Blood velocity in the middle cerebral artery and regional cerebral blood flow during carotid endarterectomy.

Abstract
Blood flow velocity in the middle cerebral artery, determined by transcranial Doppler ultrasonography, was monitored during 31 carotid endarterectomies. Electroencephalogram (EEG) was also monitored, and regional cerebral blood flow (rCBF) was measured. The relation between rCBF and mean velocity was dependent on the rCBF level; the correlation was strong if rCBF was less than 20 ml/100 g/min but weak if rCBF was greater than that level.
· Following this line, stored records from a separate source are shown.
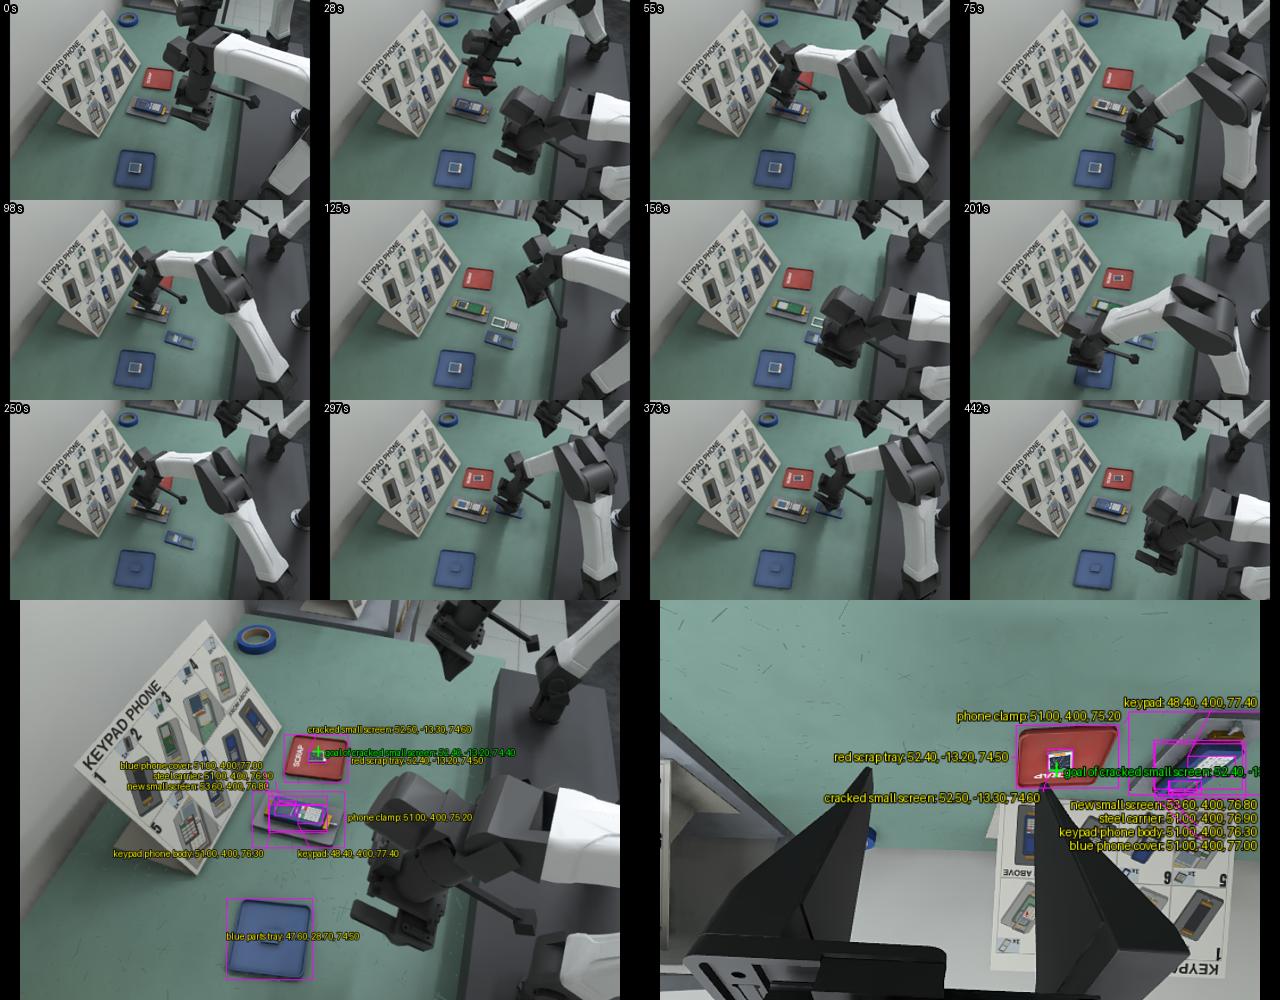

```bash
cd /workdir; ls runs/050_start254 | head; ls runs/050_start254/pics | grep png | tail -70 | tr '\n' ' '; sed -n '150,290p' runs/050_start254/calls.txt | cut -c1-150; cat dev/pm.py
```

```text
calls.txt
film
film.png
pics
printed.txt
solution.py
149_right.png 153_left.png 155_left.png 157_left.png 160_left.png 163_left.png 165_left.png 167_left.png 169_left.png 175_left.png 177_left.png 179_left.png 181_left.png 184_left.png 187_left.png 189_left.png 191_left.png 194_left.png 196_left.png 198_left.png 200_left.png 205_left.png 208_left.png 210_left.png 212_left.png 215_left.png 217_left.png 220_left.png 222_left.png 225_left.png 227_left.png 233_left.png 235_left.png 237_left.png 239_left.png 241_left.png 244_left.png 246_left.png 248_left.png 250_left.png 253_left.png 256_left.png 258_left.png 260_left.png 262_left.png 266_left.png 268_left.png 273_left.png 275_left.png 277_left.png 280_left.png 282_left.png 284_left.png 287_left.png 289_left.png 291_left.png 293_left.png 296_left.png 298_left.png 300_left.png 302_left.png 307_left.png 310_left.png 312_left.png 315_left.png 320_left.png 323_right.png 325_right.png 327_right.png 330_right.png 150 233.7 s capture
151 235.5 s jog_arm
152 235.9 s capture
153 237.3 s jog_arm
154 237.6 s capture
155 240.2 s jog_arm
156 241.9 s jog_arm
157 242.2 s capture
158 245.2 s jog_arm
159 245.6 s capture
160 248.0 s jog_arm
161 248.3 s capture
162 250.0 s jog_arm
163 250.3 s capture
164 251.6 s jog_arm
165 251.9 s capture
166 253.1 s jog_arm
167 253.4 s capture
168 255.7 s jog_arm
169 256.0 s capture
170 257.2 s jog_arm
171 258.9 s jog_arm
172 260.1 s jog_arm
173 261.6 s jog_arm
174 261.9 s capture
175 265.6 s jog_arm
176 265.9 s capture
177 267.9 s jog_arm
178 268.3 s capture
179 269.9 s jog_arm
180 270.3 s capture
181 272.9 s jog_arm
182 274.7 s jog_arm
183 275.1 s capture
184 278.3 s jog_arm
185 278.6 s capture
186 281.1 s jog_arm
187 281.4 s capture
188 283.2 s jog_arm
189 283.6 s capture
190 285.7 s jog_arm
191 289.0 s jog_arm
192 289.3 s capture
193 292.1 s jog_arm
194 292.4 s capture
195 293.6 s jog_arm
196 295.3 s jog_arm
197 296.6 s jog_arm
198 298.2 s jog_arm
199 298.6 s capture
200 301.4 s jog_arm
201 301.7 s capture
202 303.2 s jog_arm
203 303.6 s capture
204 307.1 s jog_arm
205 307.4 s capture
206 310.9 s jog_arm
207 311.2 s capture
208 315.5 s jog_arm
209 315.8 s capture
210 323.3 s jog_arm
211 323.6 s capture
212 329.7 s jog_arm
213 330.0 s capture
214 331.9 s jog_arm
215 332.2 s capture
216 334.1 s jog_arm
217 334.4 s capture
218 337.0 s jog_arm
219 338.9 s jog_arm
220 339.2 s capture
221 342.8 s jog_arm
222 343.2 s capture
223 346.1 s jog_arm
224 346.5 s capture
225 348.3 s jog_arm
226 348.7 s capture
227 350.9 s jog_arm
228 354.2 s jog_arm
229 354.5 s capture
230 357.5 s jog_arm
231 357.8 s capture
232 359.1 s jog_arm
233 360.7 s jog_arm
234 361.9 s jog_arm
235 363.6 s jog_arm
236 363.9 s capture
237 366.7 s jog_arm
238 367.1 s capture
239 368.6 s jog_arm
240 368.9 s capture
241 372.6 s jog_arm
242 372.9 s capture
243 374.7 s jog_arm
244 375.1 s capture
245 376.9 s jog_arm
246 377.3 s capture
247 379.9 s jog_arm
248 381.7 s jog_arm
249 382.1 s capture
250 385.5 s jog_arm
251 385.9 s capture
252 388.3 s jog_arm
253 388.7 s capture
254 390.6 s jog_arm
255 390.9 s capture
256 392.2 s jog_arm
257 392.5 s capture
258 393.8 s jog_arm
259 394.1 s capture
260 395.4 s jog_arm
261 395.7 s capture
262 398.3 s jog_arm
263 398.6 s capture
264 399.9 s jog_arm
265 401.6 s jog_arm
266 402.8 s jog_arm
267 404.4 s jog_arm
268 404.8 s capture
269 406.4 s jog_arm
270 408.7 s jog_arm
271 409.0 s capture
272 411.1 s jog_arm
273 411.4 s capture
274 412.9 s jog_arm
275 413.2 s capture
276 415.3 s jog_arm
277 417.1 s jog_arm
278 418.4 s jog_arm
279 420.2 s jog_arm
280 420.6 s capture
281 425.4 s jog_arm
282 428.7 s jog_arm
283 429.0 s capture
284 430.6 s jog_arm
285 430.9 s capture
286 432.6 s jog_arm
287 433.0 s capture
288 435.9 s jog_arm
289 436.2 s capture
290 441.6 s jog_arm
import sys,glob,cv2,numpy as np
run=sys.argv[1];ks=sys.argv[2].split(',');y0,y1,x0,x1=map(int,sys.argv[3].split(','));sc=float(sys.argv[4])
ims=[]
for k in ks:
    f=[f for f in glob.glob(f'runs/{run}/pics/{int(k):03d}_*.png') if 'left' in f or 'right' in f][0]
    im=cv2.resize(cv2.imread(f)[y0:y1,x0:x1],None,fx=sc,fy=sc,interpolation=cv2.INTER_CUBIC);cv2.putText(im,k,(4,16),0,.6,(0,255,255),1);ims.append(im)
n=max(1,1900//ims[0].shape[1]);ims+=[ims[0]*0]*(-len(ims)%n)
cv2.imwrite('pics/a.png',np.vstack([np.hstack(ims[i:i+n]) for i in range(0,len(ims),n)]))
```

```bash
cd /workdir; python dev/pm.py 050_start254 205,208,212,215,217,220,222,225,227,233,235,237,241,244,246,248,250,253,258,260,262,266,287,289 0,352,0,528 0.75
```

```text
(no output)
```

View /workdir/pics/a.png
Ipsilateral EEG suppression was related to a rCBF threshold of 9 ml/100 g/min and to a mean velocity threshold of 15 cm/sec; the rCBF threshold was more specific for EEG change. Postischemic hyperemia was evident in measurements of mean velocity but not of rCBF. These disparities between mean velocity and rCBF seemed to be due to three factors: 1) disproportionately high mean velocity in patients with stenosis of the middle cerebral artery, 2) a nonlinear relation between mean velocity and rCBF, and 3) the anatomically different regions of the brain in which mean velocity and rCBF are measured. The velocity measurement appeared to be relatively more sensitive than rCBF to hemodynamic events in the corpus striatum and internal capsule.